Rodin told me under what circumstances he knew Falguière.
“It was,” he said, “when the Société des Gens de Lettres refused my Balzac. Falguière, to whom the order was then given, insisted on showing me, by his friendship, that he did not at all agree with my detractors. Actuated by sympathy I offered to do his bust. He considered it a great success when it was finished—he even defended it, I know, against those who criticised it in his presence; and, in his turn, he did my bust, which is very fine.”
Study Head, for the Statue of Balzac
By Rodin
Photograph reproduced by permission of the Metropolitan Museum of Art
Study for a Head, presumably Madame R.
By Rodin
Photograph reproduced by permission of the Metropolitan Museum of Art
As I was turning away I caught sight of a copy in bronze of the bust of Berthelot. Rodin made it only a year before the death of the great chemist.

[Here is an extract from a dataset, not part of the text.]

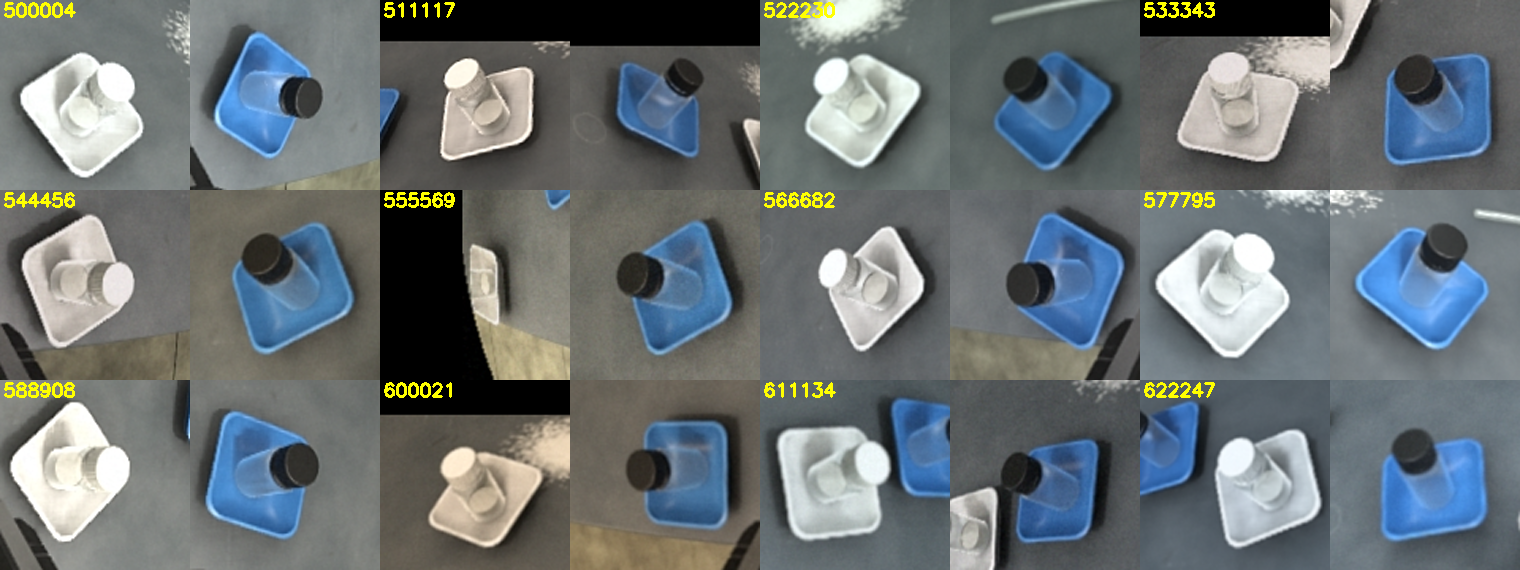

The great scholar rests in the knowledge of his work accomplished. He meditates. He is alone, face to face with himself; alone, face to face with the crumbling of ancient faiths; alone before nature, some of whose secrets he has penetrated, but which remains so immensely mysterious; alone at the edge of the infinite abyss of the skies; and his tormented brow, his lowered eyes, are filled with melancholy. This fine head is like the emblem of modern intelligence, which, satiated with knowledge, weary of thought, ends by demanding “What is the use?”
All the busts which I had been admiring and about which my host had been talking now grouped themselves in my mind, and they appeared to me as a rich treasure of documents upon our epoch.
“If Houdon,” I said, “has written memoirs of the eighteenth century, you have written those of the end of the nineteenth. Your style is more harsh, more violent than that of your predecessor, your expressions are less elegant, but more natural and more dramatic, if I may say so.
“The scepticism which in the eighteenth century was distinguished and full of raillery has become, in you, rough and sharp. Houdon’s people were more sociable, yours are more self-centred. Those of Houdon criticised the abuses of a régime, yours seem to question the value of human life itself and to feel the anguish of unrealized desires.”